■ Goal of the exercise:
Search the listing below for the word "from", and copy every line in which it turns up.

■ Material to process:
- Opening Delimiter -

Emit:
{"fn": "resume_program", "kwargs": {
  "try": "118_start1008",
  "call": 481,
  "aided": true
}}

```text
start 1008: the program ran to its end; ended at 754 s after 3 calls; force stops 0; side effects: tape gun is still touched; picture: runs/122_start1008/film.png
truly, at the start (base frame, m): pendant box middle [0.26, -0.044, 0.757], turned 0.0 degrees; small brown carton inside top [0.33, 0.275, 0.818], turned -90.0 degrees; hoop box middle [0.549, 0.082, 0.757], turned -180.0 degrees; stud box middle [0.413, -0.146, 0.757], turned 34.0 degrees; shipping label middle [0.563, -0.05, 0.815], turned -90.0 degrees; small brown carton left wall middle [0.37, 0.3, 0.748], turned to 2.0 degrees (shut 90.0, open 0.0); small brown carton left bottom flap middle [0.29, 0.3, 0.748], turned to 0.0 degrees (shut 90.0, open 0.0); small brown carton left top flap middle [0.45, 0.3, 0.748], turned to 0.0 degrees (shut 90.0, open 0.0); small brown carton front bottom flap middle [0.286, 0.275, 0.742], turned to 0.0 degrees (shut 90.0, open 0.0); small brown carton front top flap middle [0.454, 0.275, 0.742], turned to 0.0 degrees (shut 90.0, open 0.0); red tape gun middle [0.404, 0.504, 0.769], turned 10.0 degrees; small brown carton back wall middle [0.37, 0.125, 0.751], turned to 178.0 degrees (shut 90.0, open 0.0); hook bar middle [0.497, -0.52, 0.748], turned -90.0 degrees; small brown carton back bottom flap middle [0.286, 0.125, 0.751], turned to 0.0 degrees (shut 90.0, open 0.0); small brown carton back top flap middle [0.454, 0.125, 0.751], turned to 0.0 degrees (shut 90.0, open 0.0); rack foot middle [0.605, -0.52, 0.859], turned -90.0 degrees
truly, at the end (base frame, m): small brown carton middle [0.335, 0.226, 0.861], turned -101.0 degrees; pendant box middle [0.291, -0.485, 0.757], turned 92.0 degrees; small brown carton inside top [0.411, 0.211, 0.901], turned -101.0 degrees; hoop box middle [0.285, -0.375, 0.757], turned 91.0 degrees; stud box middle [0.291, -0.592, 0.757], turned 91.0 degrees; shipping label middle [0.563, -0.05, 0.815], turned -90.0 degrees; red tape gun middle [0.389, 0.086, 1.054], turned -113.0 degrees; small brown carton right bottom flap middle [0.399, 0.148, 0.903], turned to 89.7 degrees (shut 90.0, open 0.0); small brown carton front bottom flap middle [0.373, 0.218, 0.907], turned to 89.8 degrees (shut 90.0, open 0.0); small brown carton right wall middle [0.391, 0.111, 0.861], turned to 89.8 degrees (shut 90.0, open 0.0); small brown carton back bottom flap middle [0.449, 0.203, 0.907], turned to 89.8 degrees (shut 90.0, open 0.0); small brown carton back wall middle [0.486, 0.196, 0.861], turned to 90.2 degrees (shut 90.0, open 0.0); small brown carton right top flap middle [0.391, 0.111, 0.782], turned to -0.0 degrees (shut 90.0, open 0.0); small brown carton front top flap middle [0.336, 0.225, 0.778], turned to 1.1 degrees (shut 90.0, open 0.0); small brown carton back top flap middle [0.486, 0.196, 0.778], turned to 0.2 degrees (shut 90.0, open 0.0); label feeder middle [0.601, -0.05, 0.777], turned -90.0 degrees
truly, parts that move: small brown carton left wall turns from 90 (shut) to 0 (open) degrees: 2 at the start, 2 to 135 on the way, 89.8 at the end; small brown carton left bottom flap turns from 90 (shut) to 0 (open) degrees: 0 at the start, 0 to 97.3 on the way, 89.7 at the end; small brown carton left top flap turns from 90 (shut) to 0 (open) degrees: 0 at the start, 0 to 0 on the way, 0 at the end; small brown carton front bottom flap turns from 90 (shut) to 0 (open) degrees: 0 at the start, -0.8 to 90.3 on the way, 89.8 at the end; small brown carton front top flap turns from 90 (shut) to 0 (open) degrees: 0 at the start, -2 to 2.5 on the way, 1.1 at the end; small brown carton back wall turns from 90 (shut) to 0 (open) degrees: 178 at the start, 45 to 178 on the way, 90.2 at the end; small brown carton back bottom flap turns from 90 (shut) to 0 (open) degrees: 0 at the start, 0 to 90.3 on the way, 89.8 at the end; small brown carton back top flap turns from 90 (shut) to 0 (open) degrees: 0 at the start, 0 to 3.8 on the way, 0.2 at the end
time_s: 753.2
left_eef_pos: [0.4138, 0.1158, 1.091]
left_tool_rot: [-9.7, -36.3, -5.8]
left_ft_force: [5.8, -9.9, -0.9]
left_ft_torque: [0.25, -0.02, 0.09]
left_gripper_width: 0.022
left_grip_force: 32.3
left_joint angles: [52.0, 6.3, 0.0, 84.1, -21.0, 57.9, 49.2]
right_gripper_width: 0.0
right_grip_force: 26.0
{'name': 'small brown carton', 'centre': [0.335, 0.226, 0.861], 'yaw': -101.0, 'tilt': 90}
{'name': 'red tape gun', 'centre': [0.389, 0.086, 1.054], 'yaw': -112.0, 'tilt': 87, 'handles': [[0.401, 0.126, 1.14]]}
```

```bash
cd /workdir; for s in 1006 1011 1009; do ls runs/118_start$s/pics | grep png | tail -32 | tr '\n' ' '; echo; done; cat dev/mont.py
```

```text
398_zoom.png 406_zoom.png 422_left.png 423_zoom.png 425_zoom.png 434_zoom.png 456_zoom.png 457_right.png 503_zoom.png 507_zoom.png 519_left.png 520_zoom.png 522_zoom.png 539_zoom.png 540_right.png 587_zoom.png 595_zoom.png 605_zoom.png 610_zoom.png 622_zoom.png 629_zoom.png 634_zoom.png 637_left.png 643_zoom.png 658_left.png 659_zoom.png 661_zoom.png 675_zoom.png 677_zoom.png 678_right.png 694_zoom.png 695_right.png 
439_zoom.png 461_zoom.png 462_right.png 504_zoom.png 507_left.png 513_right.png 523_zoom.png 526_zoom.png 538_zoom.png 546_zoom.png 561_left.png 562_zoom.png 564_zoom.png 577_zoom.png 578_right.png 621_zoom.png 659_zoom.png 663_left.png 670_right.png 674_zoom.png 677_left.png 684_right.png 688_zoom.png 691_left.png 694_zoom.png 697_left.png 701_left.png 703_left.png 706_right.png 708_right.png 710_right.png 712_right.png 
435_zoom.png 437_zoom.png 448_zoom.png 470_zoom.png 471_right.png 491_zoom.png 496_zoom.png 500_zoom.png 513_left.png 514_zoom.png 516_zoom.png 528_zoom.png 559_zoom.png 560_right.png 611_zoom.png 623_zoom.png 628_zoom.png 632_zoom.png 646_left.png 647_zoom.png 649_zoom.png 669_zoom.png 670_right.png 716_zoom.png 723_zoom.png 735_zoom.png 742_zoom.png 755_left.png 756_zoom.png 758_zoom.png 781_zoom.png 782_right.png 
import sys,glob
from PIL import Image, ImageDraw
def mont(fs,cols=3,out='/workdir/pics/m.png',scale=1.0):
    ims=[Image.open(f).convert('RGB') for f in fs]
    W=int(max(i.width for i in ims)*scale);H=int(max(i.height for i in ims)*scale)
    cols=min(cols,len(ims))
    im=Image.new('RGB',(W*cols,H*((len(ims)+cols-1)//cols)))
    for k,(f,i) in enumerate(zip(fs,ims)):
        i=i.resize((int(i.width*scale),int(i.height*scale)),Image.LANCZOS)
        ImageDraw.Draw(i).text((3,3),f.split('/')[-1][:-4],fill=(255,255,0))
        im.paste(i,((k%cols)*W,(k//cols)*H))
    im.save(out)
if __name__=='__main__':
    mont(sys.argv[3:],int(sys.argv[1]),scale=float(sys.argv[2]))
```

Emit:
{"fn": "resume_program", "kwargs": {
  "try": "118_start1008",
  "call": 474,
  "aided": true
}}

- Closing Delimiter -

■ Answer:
truly, parts that move: small brown carton left wall turns from 90 (shut) to 0 (open) degrees: 2 at the start, 2 to 135 on the way, 89.8 at the end; small brown carton left bottom flap turns from 90 (shut) to 0 (open) degrees: 0 at the start, 0 to 97.3 on the way, 89.7 at the end; small brown carton left top flap turns from 90 (shut) to 0 (open) degrees: 0 at the start, 0 to 0 on the way, 0 at the end; small brown carton front bottom flap turns from 90 (shut) to 0 (open) degrees: 0 at the start, -0.8 to 90.3 on the way, 89.8 at the end; small brown carton front top flap turns from 90 (shut) to 0 (open) degrees: 0 at the start, -2 to 2.5 on the way, 1.1 at the end; small brown carton back wall turns from 90 (shut) to 0 (open) degrees: 178 at the start, 45 to 178 on the way, 90.2 at the end; small brown carton back bottom flap turns from 90 (shut) to 0 (open) degrees: 0 at the start, 0 to 90.3 on the way, 89.8 at the end; small brown carton back top flap turns from 90 (shut) to 0 (open) degrees: 0 at the start, 0 to 3.8 on the way, 0.2 at the end
from PIL import Image, ImageDraw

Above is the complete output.